Their songs varied from long folk tales being sang to an accompanying, always apt, soundtrack, like a TV theme tune to a costume drama, to punchier Pogues-esque Irish jigs. The singer Jon Boden sang every lyric tongue-in-cheek but still meaningfully, and the crowd were mesmerised by him. In return he responded to us all, ensuring our hand clapping and dancing to the music not just along to them but participating WITH them. There was a definitely a two-way communication between the punters and band, making us feel included and part of this great experience. It’s not just Boden who ensured this, all band members did. Even if some members weren’t playing on certain numbers, they danced along and entertained the crowd as much as they did when actually playing. One track I felt I was in church, the next on a Jamaican beach, then in a carnival, then at an Irish wedding, such was the atmosphere and feel they presented in each number. They enjoyed the experience as much as the crowd, shown in their ‘comedic’ feel through the gig.
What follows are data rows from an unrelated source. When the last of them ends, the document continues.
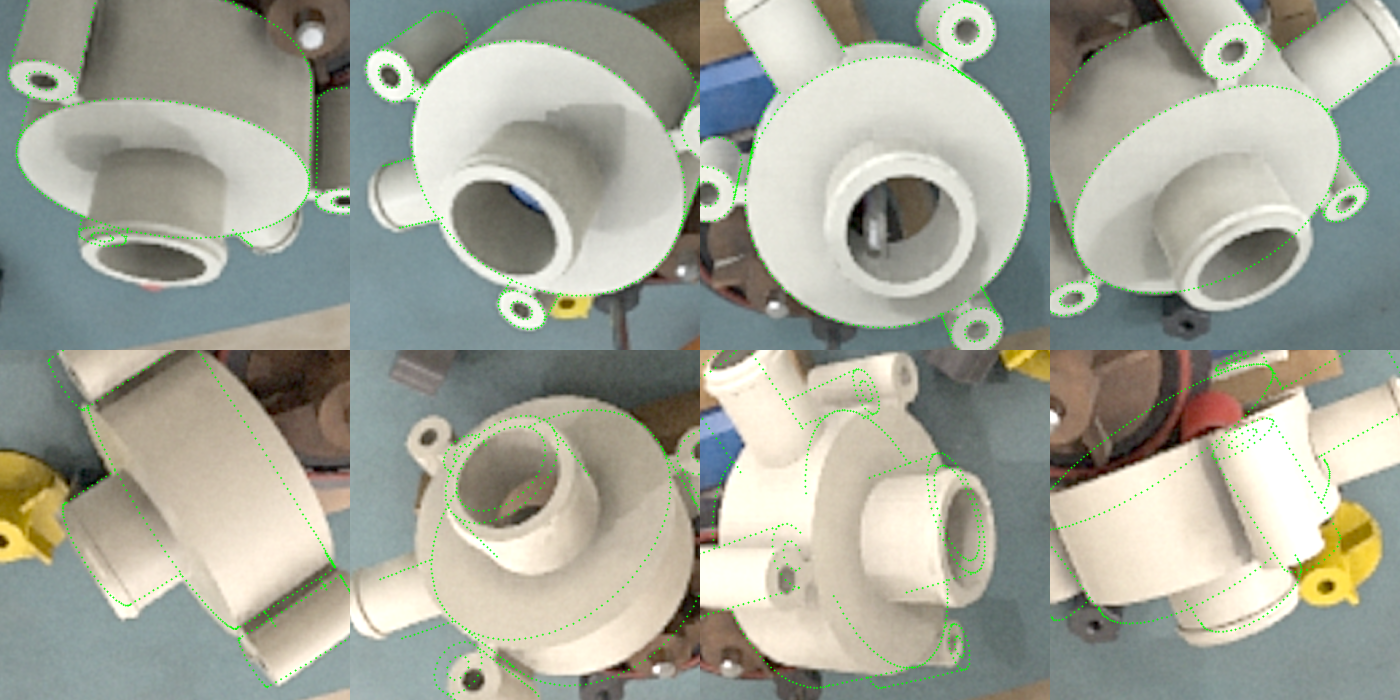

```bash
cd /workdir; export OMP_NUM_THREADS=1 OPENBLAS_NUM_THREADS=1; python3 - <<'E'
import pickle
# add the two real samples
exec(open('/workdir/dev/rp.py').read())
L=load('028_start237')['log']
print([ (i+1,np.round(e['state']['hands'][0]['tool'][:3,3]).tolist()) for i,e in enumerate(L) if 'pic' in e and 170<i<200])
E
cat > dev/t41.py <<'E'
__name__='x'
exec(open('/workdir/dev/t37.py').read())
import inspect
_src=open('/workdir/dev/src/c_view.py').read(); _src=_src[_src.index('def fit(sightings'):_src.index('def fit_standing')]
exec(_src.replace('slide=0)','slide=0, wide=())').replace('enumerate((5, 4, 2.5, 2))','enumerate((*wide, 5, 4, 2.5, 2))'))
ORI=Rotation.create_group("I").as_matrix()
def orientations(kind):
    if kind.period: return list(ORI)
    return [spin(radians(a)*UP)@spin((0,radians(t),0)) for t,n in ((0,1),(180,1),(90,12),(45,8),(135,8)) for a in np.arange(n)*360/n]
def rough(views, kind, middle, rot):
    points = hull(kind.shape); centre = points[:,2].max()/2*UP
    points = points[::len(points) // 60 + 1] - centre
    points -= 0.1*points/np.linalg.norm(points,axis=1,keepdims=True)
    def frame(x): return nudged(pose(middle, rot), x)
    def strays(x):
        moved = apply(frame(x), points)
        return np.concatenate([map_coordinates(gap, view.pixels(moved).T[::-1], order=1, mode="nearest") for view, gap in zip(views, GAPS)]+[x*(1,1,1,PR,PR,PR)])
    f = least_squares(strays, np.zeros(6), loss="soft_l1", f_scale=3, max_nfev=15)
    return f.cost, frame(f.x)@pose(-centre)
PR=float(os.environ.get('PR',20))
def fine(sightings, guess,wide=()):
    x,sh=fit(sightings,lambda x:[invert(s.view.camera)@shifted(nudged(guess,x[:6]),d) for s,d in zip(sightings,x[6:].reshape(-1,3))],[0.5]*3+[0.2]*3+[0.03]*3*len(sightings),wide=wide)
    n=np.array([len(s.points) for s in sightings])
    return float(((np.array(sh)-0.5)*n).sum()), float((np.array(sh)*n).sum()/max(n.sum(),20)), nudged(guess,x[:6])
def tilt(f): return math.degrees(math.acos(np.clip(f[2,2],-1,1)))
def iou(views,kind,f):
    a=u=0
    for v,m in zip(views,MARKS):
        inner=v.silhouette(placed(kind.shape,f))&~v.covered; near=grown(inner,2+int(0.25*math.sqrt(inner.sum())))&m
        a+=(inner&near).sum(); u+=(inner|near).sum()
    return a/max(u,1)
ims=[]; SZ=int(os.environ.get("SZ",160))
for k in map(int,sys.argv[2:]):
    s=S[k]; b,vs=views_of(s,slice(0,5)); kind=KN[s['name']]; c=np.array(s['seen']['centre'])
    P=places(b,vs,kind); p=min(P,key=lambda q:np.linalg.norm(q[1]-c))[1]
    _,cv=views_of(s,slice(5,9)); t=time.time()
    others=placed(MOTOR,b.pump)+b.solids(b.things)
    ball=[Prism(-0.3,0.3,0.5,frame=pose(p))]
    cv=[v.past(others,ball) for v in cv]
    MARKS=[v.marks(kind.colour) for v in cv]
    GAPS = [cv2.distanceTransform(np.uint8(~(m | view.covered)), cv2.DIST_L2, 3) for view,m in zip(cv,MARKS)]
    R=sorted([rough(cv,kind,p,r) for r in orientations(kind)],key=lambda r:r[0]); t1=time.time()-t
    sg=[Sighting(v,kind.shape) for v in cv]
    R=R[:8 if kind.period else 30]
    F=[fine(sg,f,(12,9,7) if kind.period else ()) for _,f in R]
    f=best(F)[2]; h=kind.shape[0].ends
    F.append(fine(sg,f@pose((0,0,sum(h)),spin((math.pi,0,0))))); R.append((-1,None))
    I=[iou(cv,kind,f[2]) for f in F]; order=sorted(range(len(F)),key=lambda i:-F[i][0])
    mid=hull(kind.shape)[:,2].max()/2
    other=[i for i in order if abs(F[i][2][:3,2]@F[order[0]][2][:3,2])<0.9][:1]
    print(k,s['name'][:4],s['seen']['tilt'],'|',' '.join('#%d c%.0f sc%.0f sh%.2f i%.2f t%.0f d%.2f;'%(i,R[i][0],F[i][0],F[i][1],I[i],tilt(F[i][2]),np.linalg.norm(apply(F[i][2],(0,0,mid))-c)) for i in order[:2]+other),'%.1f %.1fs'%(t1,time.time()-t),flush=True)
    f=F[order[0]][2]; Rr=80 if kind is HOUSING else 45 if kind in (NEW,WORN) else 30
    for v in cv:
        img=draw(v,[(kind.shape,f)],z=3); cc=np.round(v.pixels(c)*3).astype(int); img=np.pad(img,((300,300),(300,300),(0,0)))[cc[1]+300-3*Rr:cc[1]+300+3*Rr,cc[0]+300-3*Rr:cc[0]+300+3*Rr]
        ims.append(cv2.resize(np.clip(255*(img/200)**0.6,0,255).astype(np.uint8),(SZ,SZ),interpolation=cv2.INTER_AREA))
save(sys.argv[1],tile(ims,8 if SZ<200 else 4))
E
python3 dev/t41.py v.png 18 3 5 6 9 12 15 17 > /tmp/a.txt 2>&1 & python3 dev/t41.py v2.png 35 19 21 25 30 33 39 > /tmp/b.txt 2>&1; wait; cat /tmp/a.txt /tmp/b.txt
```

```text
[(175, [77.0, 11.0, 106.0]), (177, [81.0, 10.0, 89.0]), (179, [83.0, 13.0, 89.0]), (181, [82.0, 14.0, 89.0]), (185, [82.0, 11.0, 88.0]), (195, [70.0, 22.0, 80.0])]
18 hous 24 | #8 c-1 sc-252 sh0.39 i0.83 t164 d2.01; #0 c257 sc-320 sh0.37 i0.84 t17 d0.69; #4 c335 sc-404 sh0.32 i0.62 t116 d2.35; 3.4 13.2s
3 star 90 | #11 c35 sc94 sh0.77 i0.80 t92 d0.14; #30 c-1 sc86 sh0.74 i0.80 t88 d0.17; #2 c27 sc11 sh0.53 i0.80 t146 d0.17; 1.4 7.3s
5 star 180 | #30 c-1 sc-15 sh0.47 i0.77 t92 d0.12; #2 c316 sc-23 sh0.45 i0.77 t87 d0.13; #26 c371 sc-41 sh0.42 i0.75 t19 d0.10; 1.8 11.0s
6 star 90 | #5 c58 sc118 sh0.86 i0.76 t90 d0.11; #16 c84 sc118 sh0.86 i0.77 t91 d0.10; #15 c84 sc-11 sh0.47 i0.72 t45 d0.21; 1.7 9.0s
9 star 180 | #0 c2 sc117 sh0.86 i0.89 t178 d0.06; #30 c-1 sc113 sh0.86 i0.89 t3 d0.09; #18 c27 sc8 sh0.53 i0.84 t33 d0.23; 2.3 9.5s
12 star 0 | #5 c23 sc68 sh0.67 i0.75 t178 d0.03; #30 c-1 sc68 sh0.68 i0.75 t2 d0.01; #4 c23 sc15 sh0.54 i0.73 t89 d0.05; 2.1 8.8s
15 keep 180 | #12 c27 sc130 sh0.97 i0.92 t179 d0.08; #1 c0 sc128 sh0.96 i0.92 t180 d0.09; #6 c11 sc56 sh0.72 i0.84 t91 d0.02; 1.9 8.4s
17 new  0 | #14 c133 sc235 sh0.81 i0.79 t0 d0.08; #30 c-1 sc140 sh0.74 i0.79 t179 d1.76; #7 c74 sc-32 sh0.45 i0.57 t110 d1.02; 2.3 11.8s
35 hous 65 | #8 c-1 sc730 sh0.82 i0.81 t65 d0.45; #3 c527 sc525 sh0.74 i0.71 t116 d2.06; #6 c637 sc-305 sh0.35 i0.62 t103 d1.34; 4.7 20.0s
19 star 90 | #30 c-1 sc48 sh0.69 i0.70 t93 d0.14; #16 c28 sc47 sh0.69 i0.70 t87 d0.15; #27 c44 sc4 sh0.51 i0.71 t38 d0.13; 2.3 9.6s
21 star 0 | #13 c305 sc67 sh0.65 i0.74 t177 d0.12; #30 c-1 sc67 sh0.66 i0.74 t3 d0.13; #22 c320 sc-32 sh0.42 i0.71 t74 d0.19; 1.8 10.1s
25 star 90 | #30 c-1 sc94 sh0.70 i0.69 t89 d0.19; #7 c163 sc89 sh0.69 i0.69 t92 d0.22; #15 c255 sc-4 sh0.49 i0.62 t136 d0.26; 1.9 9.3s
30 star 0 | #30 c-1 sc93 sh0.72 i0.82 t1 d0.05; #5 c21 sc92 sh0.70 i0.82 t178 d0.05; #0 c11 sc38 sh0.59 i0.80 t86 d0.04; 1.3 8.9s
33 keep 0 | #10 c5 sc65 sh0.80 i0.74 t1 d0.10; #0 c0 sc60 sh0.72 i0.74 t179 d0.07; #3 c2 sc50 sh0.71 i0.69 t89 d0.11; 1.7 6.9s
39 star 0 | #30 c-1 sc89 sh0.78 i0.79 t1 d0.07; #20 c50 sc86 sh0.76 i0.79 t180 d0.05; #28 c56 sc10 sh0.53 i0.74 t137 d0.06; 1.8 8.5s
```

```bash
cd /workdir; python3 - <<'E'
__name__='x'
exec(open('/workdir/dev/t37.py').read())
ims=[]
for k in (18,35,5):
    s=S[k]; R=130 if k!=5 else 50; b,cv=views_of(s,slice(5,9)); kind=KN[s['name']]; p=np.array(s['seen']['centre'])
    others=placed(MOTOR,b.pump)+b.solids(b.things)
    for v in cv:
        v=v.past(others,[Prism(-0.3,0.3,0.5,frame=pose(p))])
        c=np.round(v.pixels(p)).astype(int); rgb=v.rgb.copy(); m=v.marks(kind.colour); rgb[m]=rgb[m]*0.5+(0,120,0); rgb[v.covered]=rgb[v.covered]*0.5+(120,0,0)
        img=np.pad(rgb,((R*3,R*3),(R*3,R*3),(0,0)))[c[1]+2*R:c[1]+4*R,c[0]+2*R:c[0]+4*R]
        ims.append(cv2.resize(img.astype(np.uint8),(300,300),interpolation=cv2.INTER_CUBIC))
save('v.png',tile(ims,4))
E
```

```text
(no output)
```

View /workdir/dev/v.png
They still take their music seriously, but still played with smiles on their faces, injecting humour between songs, which was infectious to the crowd all night.
I didn’t know they had already released their album ‘Hedonism’, let alone know any tracks, but I bought it the next morning, such was their impact on me. This was genuinely the best gig I had been to in months. I have never been so entertained. I can only summarise them as a traditional old-fashioned style English folk band that can write and play songs of so many genres far beyond initial assumptions. World music, folk music, jazz music, classical music, church music; you name it. Bellowhead are going to be massive as they appeal to people of all ages and of all musical taste.